In the moment when all of Connor’s fears had been realized, when the endless warnings he’d given me for years had come to fruition, Connor had chosen me. At the only time in our history where I would’ve walked away from him, and white-knuckled it to make it last, he’d refused to let me go. And he had chosen to face whatever came our way because of that decision.
That assurance was better than any fantasy. No matter what came next.
“Is one of you sick?” As she spoke, Mom reached out and took Dad’s hand, as if needing something to hang on to.
“No, Mom. No one is sick.” That wasn’t true. “Well, you did hear about Walden’s dad, right?”
Mom nodded. “Yes. Just awful. We spoke to Gilbert as he waited to board his plane in San Francisco. He sounded horrible. Just horrible.”
If only that had only been about Walden’s dad. “Yeah, it is awful.”
Silence fell. And I glanced at Connor once more. His gaze w
as fixed on our parents’ hands.
“What’s going on, boys?” Dad’s voice was firm but not unkind. “Obviously something is up. Whatever it is, just get it over with. Your mother and I can handle it.”
In my fantasy, I’d even had a speech prepared about Connor and me. But now, I didn’t have any words. I was terrified. I’d always wondered whether Dad would have a problem with it, at least a little, with all his concerns about founding families, but Connor had said he was more worried about Mom. Considering he’d been right about Gilbert when I never would’ve predicted Gilbert’s disgusted reaction, I couldn’t bring myself to say words that would hurt her. That would cause her to see me differently.
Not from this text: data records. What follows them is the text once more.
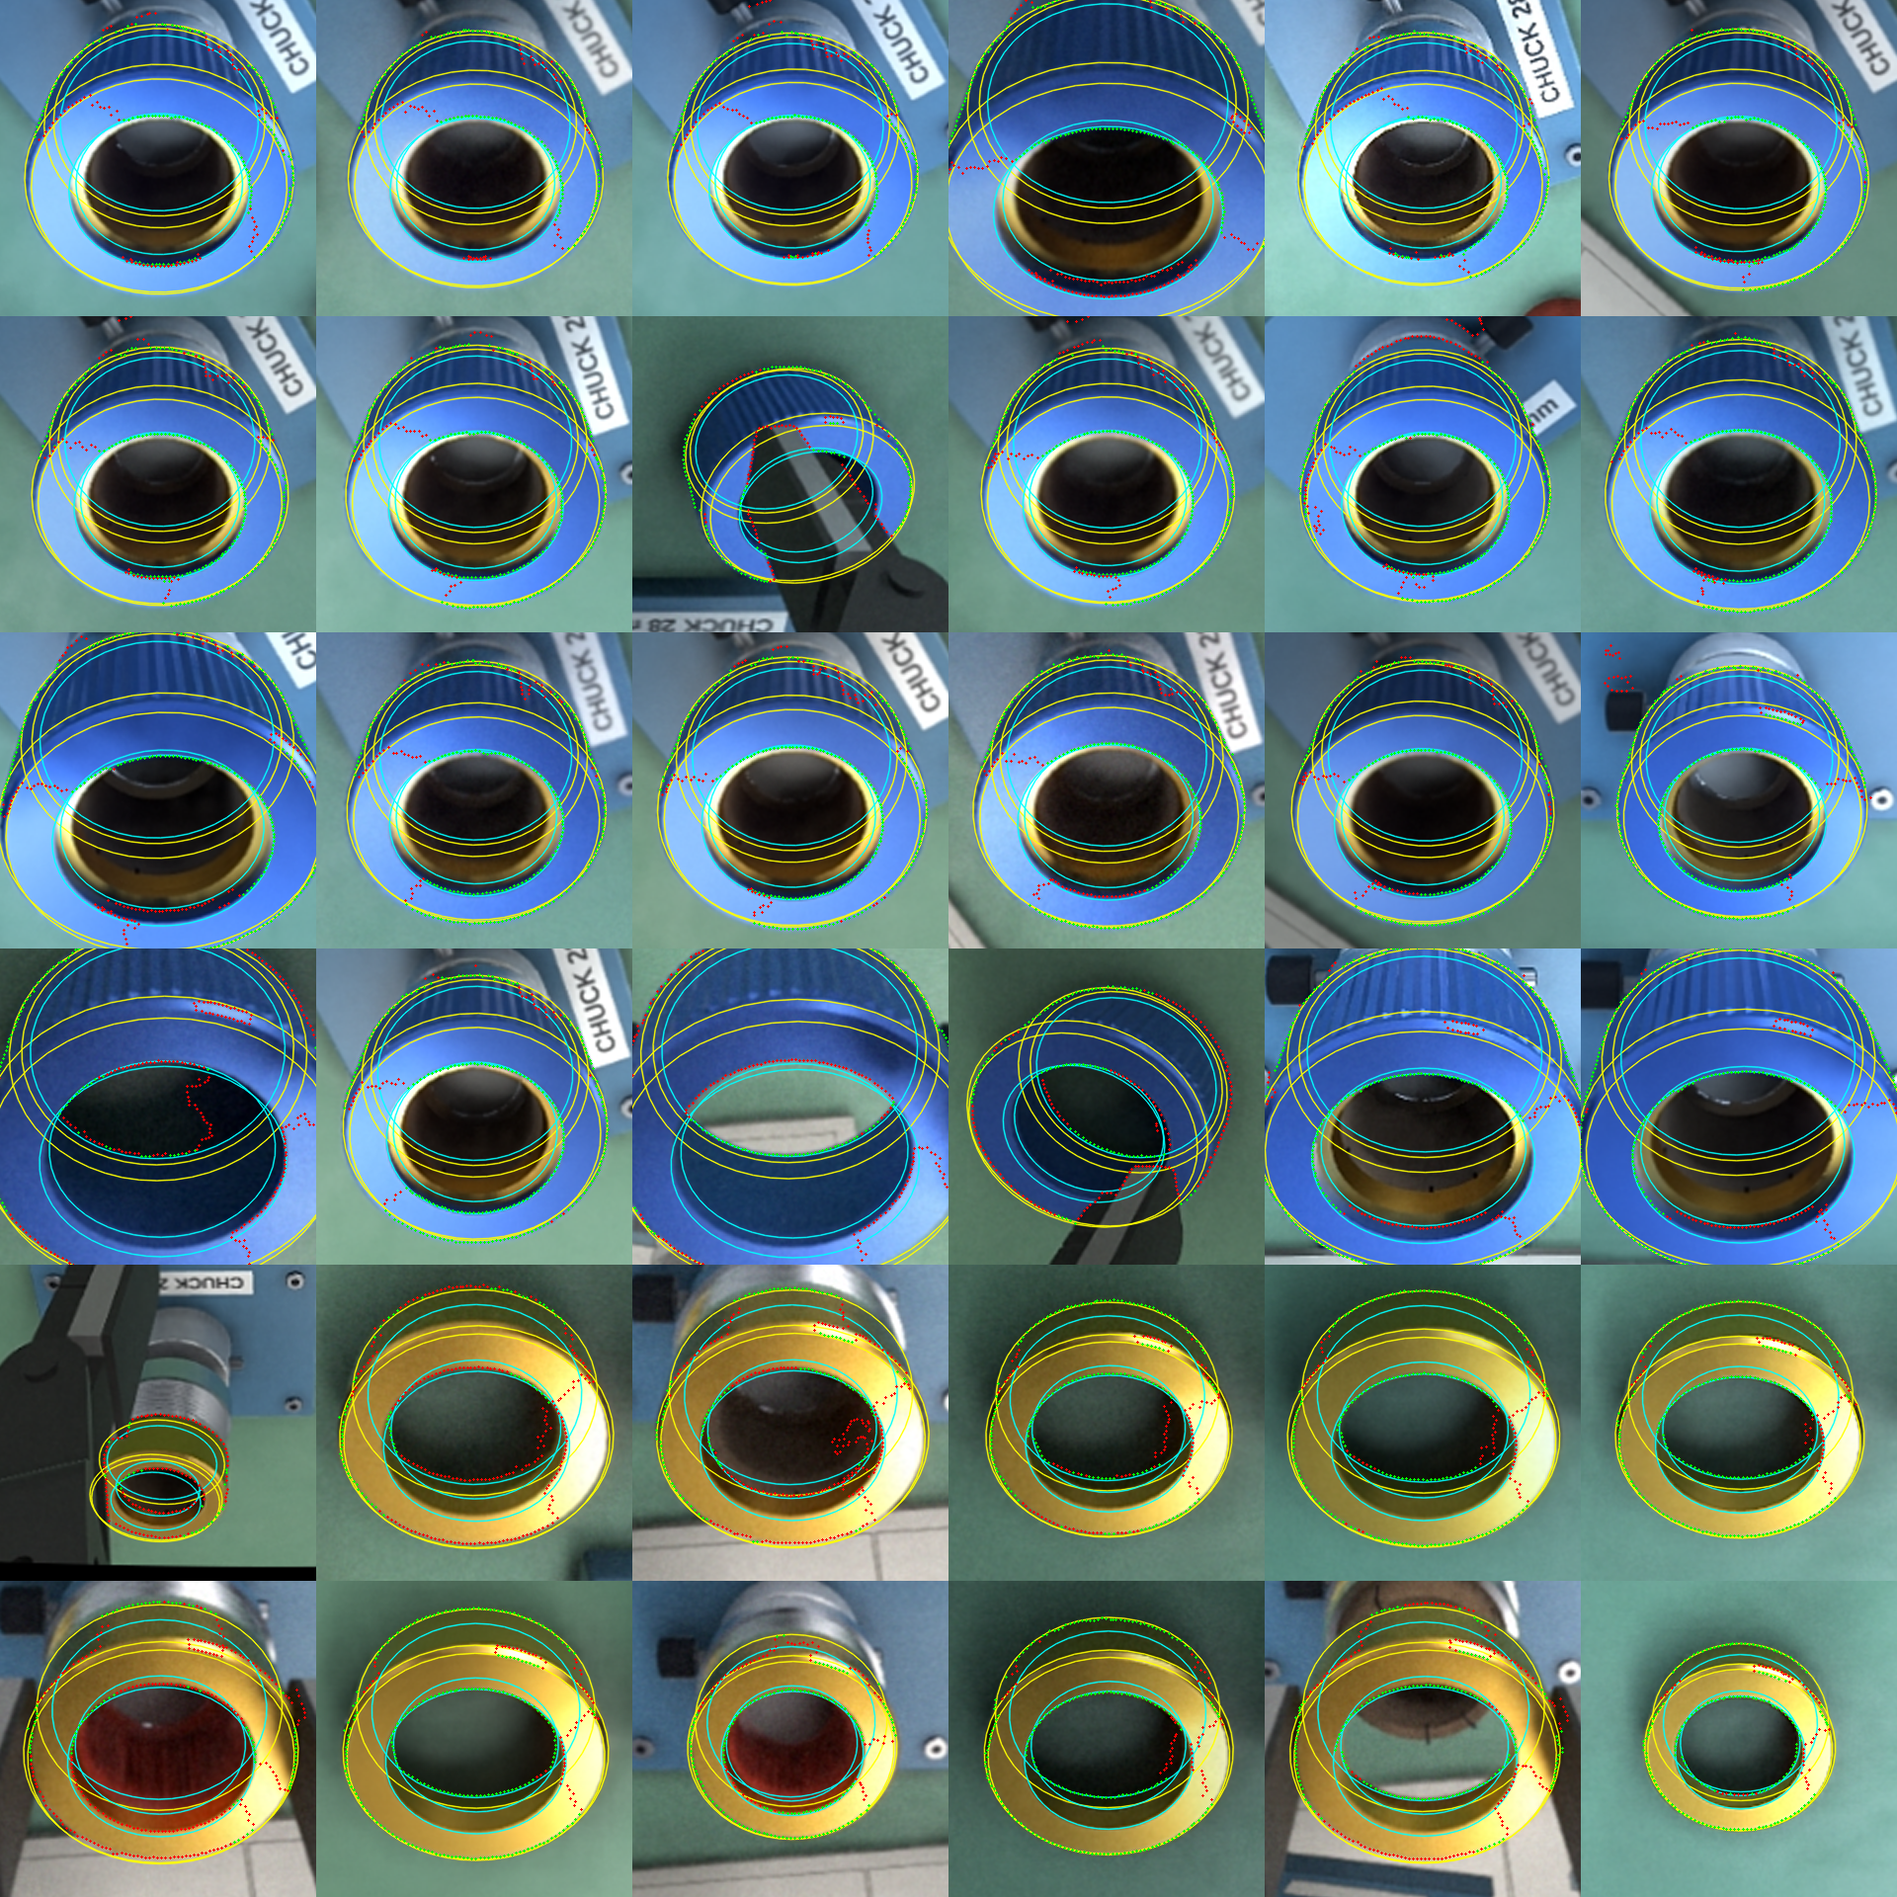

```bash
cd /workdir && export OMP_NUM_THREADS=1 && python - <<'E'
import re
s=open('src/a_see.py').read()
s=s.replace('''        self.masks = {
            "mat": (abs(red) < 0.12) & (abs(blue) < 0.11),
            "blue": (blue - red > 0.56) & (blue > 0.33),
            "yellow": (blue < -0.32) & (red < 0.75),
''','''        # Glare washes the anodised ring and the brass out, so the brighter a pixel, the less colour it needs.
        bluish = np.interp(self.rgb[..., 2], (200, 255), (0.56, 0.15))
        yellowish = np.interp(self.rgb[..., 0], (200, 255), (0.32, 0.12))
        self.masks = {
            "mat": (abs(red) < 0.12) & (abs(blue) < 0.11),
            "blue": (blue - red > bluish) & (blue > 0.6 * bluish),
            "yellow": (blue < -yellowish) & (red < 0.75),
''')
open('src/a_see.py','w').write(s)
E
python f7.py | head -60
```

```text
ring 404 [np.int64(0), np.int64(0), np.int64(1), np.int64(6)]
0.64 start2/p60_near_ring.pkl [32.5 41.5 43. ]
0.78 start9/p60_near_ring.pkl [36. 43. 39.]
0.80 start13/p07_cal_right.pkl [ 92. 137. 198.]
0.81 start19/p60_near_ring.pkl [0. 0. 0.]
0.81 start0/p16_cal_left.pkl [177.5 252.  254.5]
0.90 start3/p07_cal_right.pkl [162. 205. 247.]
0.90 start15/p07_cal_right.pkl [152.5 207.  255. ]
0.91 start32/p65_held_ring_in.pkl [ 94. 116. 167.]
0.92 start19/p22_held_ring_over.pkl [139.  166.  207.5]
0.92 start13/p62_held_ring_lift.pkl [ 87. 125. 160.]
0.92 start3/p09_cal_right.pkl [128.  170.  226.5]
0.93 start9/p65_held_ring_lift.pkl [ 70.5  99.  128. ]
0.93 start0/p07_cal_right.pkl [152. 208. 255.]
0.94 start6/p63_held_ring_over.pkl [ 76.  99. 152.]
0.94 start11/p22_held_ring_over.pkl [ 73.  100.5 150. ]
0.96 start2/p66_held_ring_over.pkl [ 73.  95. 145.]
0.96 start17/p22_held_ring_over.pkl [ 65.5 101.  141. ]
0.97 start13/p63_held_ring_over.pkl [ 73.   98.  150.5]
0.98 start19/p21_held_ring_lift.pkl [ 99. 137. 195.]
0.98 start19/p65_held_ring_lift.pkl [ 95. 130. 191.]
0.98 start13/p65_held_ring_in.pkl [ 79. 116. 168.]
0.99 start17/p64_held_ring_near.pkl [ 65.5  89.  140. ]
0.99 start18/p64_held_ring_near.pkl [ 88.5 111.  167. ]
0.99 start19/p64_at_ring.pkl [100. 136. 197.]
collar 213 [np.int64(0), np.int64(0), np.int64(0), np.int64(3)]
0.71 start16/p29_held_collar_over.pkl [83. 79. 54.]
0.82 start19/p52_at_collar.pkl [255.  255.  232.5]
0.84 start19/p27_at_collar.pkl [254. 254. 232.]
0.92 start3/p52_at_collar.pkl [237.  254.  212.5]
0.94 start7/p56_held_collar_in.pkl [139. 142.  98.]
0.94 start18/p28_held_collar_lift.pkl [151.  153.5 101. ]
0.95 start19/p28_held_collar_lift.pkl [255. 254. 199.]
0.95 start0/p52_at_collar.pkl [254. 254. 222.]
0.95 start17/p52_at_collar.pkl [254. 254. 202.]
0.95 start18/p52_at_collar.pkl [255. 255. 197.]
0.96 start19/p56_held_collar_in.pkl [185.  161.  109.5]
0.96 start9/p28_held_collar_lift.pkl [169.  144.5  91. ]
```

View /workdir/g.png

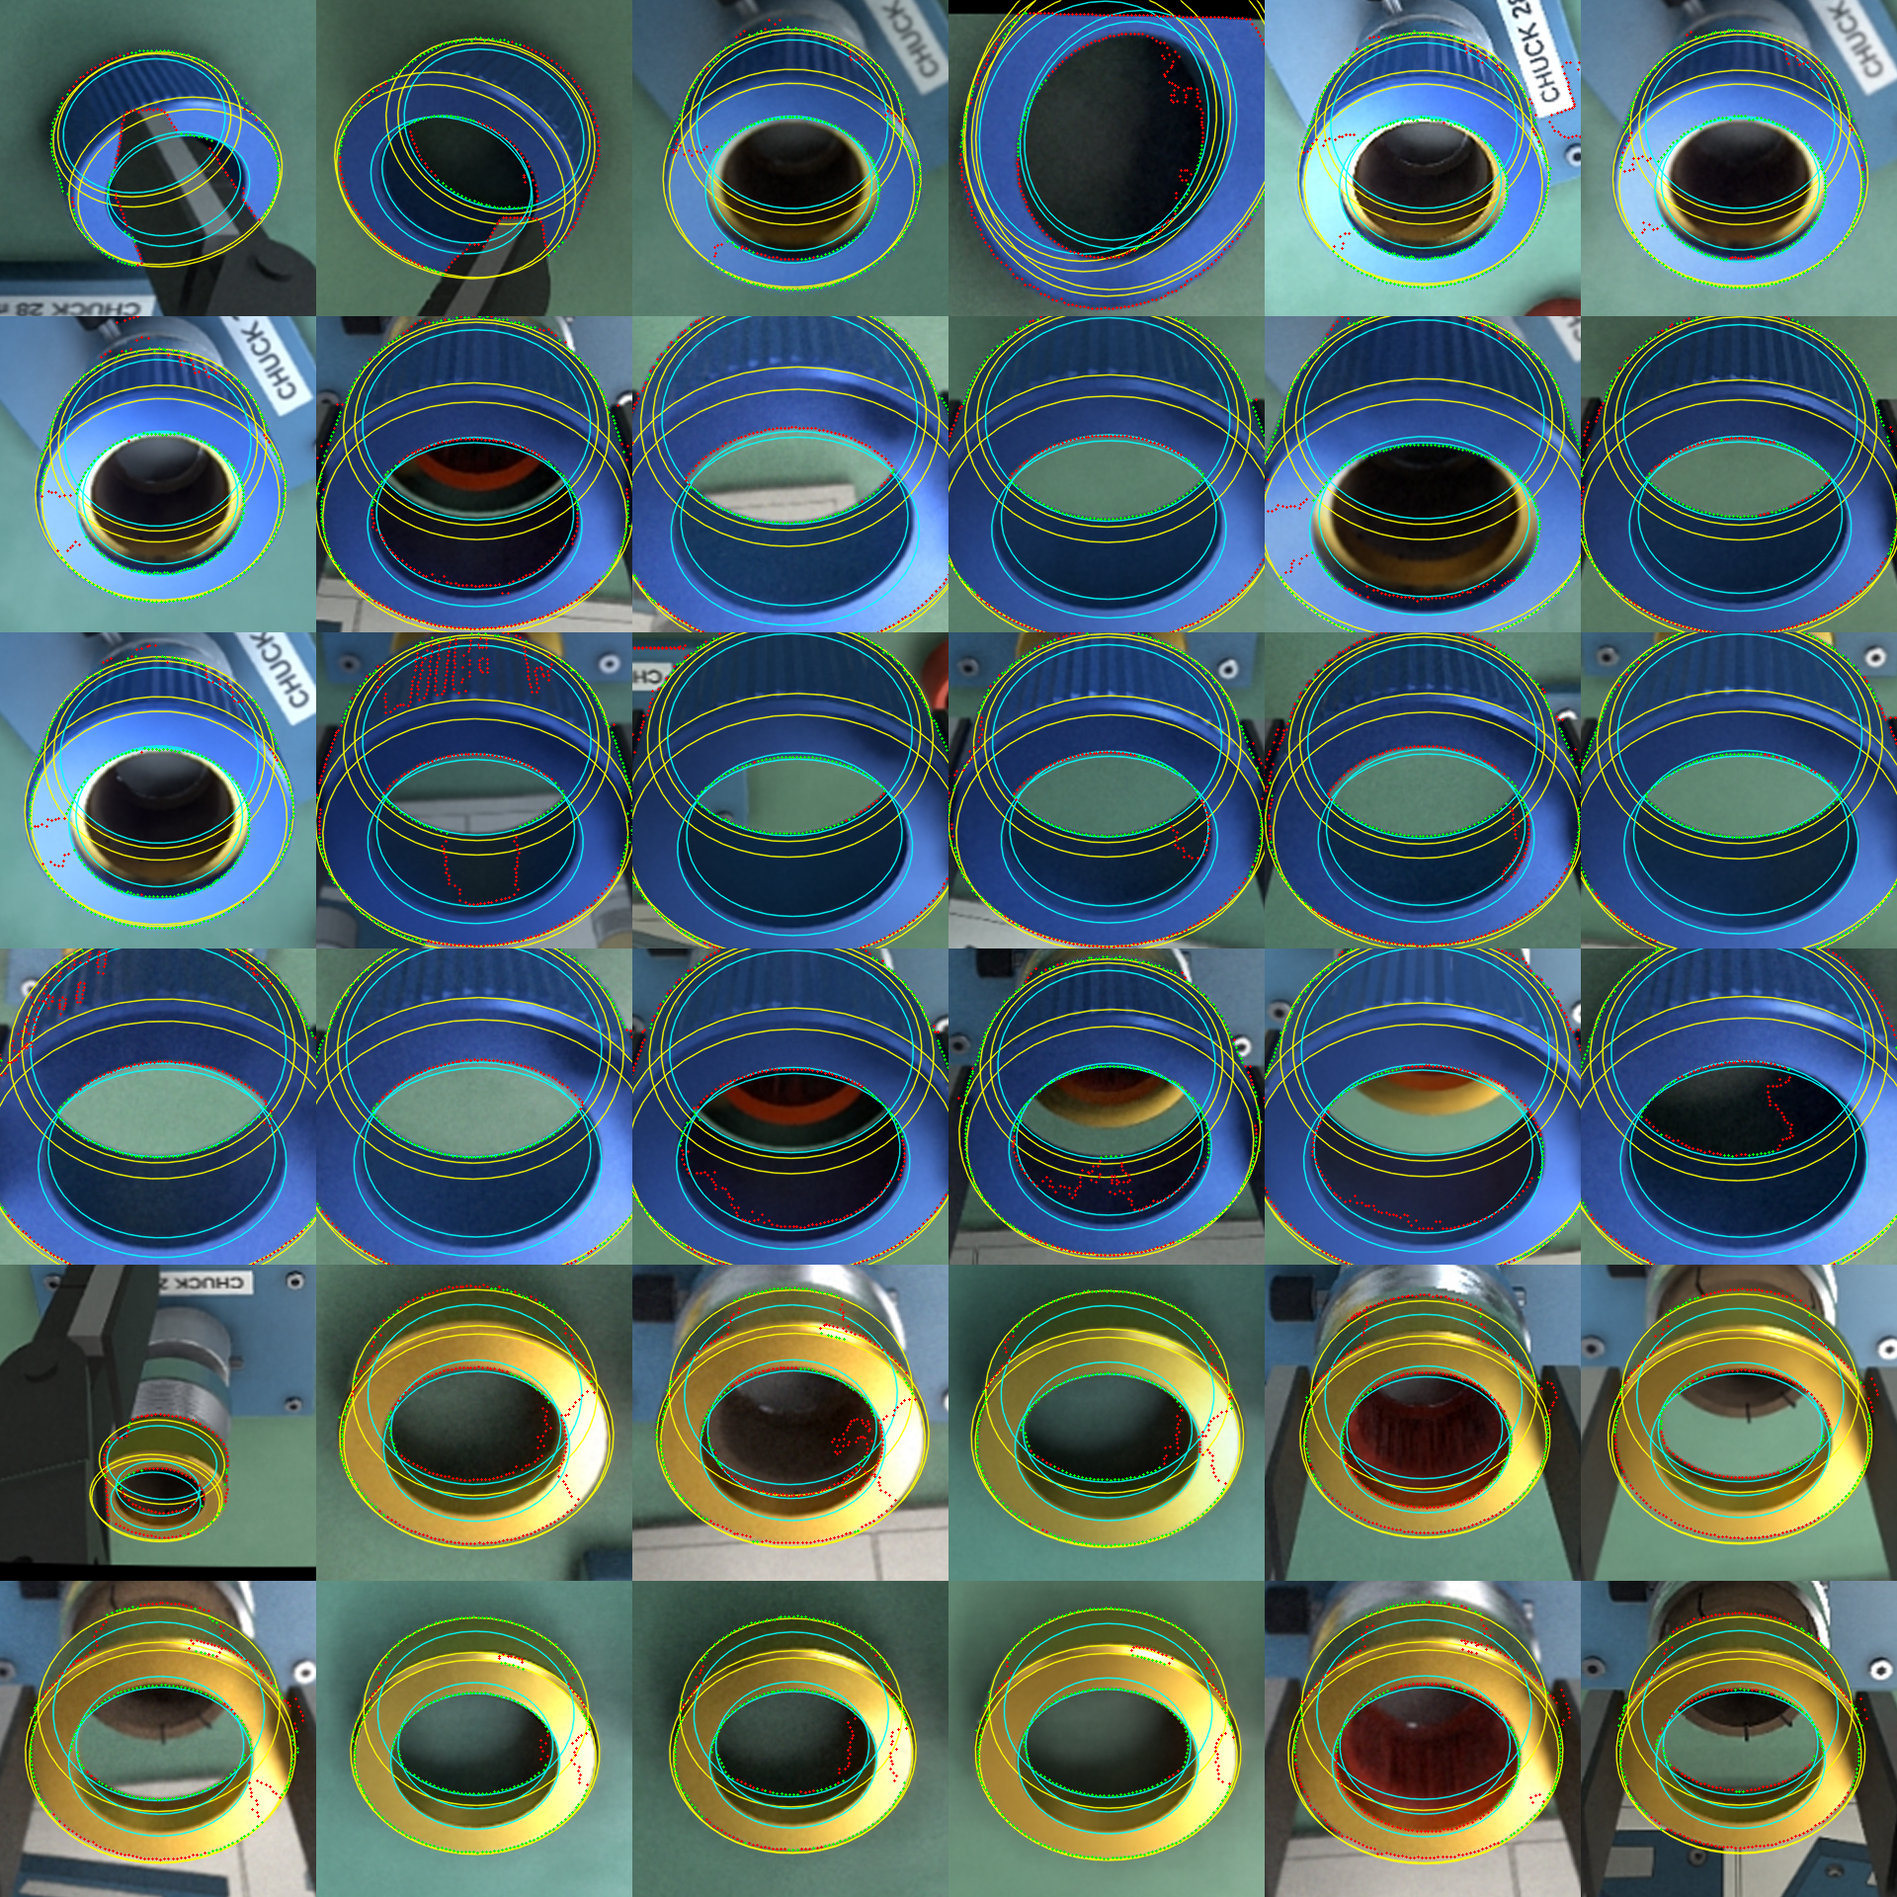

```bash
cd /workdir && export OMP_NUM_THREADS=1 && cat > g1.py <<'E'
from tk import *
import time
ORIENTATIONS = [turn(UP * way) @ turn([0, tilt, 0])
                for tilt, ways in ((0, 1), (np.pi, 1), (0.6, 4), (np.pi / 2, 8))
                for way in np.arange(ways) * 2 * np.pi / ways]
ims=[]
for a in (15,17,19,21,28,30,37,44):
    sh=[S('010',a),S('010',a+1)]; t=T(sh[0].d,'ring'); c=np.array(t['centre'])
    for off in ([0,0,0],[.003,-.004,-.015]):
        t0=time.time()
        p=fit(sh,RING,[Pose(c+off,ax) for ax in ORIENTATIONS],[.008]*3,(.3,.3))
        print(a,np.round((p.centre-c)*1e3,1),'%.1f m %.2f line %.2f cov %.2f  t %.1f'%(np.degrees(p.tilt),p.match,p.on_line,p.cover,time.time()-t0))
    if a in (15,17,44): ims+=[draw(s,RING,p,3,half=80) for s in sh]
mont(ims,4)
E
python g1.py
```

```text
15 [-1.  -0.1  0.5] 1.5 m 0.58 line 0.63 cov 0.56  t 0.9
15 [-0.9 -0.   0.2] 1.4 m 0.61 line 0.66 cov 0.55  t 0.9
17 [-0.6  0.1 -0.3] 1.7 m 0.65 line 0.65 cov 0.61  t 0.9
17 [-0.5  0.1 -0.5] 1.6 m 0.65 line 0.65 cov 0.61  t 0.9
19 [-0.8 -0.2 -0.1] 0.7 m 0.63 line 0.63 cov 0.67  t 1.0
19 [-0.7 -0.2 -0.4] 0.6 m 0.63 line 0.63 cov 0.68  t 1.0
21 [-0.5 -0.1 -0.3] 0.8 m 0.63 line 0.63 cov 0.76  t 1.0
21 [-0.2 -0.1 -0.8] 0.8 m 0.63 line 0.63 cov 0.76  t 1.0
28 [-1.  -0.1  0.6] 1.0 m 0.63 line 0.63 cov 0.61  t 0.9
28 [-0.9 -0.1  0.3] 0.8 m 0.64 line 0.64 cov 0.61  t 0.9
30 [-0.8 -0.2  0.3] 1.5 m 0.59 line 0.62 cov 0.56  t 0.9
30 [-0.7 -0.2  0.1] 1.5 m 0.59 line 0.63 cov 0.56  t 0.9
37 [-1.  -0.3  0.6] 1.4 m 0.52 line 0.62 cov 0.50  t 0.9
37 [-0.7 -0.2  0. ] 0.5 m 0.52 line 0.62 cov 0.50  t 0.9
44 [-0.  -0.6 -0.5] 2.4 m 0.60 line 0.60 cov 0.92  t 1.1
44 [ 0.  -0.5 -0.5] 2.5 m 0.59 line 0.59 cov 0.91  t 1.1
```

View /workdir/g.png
As if reading my thoughts, Connor turned and looked at me, met my gaze. His eyebrow cocked, just slightly. But I knew exactly what he meant. What he was asking. Making sure I truly wanted to do this. That I was willing to pay the price. Making sure that I wanted him.
That… I did know. It was the only thing I knew.
I nodded.
Connor gave the slightest nod of his own and then faced our parents. “Mom, Dad….” He winced. “Patrick, Regina, we have something to tell you, and we’re not really sure how you’ll feel, but we want you to know that we love you.” He winced again. “I want you to know that I love you. That there’s not a minute that goes by that I’m not grateful for you welcoming me into your home, and to your family.”
At the twin expressions of hurt that crossed Mom’s and Dad’s faces as Connor called them by their first names, I wondered if he’d made a mistake, though I understood why he made the change. I started to jump in, to rescue Connor, to try to make this easier on him, but I couldn’t find the words.
Connor took a breath. “I’m just going to say it, rip off the Band-Aid. Then I’ll answer anything you want, either of us will.” He looked down at the table and then seemed to force himself to look back up, meeting our parents’ faces. “Micah and I are together. We’re… I love him. We’re in love.”